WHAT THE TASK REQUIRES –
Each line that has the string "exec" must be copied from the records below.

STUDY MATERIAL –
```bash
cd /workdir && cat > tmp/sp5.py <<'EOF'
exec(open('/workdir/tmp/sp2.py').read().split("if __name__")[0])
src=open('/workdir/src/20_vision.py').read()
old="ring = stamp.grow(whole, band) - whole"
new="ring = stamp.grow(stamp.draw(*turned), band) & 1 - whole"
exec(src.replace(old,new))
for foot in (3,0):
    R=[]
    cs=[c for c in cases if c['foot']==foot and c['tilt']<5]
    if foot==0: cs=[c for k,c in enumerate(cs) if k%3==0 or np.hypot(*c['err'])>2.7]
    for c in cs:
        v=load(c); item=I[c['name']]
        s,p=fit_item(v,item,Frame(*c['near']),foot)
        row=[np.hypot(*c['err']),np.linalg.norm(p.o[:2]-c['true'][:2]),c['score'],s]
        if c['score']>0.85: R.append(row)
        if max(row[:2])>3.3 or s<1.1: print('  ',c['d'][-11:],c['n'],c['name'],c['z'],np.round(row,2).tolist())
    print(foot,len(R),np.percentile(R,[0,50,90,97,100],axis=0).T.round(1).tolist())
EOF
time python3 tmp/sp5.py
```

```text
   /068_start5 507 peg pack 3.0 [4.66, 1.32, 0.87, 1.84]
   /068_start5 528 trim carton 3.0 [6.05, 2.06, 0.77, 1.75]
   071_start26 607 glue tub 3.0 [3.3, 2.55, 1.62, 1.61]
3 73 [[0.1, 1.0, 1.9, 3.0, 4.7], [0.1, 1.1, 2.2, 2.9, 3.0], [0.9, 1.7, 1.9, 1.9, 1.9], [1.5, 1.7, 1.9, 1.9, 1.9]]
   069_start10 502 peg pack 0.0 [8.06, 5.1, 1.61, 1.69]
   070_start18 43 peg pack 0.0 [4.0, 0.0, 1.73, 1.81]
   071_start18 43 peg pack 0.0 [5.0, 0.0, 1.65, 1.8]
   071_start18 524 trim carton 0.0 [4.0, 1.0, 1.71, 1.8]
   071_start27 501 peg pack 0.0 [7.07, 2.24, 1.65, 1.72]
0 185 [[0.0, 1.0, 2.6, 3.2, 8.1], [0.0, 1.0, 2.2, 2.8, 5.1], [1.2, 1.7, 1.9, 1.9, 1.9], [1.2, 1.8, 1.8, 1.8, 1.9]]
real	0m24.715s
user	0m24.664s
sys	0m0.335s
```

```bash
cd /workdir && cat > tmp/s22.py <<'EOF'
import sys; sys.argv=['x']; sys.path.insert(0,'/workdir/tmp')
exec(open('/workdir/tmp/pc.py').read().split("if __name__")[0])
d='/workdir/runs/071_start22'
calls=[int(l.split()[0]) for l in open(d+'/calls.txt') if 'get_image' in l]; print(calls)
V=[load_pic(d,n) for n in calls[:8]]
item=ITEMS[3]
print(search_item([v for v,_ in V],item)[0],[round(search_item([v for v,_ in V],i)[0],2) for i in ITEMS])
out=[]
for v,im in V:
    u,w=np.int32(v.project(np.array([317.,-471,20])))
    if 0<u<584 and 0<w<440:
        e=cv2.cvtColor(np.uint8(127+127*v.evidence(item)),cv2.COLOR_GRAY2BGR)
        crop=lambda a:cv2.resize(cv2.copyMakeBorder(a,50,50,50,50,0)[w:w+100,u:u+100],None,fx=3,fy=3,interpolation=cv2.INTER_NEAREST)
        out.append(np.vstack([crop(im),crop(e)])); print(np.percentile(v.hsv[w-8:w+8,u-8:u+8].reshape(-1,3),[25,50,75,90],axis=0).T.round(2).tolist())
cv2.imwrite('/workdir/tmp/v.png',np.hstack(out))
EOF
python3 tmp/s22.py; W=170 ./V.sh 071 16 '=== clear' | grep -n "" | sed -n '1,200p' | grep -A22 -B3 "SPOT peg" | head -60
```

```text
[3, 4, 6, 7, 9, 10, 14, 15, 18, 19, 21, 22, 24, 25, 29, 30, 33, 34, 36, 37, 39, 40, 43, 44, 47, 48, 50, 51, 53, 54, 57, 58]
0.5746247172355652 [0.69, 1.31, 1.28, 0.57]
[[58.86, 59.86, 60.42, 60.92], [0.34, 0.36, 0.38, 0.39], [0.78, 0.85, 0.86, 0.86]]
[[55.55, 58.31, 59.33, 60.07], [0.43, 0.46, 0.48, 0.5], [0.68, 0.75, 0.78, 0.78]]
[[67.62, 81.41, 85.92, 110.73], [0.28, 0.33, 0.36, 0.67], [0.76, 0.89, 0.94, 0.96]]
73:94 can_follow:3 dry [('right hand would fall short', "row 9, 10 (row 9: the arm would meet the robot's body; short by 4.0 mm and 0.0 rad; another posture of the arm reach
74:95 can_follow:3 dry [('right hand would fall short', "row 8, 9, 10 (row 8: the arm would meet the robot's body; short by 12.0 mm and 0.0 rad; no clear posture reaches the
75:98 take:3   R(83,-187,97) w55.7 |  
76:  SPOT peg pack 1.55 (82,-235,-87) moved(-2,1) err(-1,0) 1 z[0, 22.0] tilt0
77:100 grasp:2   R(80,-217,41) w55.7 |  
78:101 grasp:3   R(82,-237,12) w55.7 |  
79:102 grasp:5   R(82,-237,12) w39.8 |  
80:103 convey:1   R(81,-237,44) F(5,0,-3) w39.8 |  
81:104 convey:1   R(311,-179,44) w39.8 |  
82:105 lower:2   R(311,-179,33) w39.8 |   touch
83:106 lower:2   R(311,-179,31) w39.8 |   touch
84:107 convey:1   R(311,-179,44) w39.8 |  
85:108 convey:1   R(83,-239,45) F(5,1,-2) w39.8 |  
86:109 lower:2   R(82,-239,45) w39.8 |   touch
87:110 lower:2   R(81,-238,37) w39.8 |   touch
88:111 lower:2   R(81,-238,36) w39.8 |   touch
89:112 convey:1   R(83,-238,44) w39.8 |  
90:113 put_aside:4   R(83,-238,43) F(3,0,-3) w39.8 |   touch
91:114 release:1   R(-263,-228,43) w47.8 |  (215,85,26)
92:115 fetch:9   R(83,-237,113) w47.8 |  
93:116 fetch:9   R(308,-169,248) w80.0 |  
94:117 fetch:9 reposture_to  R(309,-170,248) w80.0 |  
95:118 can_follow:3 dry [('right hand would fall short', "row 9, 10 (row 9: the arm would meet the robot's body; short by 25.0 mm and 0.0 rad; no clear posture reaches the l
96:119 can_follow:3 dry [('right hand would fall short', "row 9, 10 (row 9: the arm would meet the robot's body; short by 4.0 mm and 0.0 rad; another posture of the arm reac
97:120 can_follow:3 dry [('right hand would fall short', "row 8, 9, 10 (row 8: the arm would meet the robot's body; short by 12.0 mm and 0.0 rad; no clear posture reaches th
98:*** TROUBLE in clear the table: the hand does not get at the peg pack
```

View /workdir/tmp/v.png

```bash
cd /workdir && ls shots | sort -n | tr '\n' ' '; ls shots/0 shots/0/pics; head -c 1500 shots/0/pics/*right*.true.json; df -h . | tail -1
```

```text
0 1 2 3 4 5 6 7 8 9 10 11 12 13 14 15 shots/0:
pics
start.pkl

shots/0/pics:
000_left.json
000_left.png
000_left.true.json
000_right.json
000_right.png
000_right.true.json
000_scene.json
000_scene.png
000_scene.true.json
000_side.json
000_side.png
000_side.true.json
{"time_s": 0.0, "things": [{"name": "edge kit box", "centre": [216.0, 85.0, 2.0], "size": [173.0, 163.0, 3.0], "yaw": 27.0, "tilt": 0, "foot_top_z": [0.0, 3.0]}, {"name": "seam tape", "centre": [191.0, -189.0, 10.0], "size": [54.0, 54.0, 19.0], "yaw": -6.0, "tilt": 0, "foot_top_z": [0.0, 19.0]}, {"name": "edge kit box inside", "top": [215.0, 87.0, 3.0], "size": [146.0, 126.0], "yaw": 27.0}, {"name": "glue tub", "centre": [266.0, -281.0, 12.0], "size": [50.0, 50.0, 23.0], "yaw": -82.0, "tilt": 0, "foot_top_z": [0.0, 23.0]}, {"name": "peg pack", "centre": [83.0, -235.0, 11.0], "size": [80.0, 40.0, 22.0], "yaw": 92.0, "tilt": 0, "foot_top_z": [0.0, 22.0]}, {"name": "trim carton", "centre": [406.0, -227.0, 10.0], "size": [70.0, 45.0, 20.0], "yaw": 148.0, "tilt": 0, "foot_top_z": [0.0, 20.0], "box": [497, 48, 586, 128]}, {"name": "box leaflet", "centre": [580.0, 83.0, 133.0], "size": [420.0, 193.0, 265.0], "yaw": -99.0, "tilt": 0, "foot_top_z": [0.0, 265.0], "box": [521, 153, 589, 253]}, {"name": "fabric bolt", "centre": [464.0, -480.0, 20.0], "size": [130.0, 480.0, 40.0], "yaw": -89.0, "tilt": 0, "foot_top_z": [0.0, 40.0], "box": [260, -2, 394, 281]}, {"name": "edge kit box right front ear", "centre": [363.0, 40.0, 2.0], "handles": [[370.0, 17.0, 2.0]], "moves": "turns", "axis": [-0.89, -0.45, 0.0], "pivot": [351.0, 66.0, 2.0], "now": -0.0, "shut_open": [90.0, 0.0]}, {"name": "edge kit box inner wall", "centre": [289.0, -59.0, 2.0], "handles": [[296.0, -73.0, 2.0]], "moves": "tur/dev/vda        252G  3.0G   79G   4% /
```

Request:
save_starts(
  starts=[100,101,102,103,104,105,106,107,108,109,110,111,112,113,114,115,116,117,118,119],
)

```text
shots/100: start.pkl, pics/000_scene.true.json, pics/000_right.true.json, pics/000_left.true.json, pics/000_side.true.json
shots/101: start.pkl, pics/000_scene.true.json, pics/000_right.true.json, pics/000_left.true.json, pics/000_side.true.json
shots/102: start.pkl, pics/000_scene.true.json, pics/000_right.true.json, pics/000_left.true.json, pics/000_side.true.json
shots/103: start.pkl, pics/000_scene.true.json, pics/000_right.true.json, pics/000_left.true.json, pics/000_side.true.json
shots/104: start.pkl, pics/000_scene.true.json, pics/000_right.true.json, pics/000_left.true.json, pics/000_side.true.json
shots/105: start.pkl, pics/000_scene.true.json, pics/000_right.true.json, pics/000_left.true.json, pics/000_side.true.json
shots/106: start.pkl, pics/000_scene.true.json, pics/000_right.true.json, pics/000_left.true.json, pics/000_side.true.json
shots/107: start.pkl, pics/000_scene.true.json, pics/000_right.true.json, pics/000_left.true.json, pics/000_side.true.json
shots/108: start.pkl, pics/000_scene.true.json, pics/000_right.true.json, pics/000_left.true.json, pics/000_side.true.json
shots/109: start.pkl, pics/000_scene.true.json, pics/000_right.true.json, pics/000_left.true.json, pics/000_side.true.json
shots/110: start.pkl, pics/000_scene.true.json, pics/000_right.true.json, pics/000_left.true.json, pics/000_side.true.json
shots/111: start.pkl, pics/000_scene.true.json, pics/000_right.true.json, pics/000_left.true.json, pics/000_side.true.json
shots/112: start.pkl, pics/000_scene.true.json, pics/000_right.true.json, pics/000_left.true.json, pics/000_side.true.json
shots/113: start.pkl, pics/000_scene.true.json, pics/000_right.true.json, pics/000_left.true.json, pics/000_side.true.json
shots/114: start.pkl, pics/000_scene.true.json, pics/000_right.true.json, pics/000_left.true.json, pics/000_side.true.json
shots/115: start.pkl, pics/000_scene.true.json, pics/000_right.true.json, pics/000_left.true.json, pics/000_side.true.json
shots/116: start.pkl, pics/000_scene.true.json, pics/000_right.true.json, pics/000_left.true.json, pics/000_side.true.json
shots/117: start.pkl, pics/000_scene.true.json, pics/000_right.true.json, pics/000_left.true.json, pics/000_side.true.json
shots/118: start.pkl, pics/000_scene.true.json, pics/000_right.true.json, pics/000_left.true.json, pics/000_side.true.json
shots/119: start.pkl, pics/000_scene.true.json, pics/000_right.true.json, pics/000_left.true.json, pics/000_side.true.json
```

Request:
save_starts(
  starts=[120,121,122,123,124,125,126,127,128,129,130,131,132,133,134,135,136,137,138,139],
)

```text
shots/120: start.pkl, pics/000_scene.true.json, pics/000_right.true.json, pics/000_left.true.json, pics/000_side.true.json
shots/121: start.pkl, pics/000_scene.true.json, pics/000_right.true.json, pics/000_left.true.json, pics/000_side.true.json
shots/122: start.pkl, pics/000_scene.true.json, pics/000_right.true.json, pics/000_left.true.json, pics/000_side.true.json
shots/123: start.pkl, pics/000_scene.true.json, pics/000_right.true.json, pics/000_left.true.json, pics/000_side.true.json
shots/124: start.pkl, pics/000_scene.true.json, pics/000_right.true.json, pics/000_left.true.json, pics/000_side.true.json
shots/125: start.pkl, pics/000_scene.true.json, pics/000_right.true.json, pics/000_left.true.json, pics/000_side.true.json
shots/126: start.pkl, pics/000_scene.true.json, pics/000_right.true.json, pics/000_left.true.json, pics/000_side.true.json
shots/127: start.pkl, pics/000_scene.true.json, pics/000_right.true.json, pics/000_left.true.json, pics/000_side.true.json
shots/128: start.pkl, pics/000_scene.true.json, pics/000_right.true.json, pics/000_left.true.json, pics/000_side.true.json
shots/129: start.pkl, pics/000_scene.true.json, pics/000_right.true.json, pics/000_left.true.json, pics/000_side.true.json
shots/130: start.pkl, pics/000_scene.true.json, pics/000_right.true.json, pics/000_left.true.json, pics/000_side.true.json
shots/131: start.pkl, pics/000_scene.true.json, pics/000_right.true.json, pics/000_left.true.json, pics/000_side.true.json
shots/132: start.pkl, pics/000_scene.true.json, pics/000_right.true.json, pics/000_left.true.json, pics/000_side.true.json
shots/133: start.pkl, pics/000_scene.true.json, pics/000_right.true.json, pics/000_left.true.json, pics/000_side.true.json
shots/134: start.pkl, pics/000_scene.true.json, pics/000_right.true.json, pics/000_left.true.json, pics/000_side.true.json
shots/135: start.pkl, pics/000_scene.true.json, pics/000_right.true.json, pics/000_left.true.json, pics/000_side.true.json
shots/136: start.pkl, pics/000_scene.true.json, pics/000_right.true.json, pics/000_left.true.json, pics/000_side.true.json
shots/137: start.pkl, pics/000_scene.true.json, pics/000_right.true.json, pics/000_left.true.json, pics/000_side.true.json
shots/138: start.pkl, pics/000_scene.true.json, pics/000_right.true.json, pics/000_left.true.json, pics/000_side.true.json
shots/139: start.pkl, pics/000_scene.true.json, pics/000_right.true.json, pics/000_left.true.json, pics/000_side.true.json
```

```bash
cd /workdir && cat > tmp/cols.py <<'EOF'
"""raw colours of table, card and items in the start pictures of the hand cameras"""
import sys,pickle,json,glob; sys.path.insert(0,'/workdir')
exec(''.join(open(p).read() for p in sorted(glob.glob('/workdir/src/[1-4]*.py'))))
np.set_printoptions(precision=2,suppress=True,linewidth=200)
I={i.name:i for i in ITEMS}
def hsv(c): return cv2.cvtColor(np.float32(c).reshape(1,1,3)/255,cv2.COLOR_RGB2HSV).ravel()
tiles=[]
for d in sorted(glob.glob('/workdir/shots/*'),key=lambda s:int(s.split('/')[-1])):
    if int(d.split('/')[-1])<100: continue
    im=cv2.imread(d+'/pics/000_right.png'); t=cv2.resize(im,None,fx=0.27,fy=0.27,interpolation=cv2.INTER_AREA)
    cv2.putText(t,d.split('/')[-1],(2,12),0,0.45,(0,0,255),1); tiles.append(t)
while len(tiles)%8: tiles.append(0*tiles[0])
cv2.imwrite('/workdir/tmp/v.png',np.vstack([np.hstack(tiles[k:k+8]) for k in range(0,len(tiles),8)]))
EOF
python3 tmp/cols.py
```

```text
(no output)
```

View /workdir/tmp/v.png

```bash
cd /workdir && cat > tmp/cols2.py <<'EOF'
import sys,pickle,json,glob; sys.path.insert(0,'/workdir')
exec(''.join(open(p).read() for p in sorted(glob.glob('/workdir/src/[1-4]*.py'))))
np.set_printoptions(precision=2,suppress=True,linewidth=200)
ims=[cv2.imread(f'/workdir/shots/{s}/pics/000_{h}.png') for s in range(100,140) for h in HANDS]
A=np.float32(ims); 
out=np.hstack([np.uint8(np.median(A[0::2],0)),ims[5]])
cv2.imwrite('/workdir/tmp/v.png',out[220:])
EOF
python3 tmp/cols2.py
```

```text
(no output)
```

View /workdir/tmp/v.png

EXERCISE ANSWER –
exec(open('/workdir/tmp/sp2.py').read().split("if __name__")[0])
exec(src.replace(old,new))
exec(open('/workdir/tmp/pc.py').read().split("if __name__")[0])
exec(''.join(open(p).read() for p in sorted(glob.glob('/workdir/src/[1-4]*.py'))))
exec(''.join(open(p).read() for p in sorted(glob.glob('/workdir/src/[1-4]*.py'))))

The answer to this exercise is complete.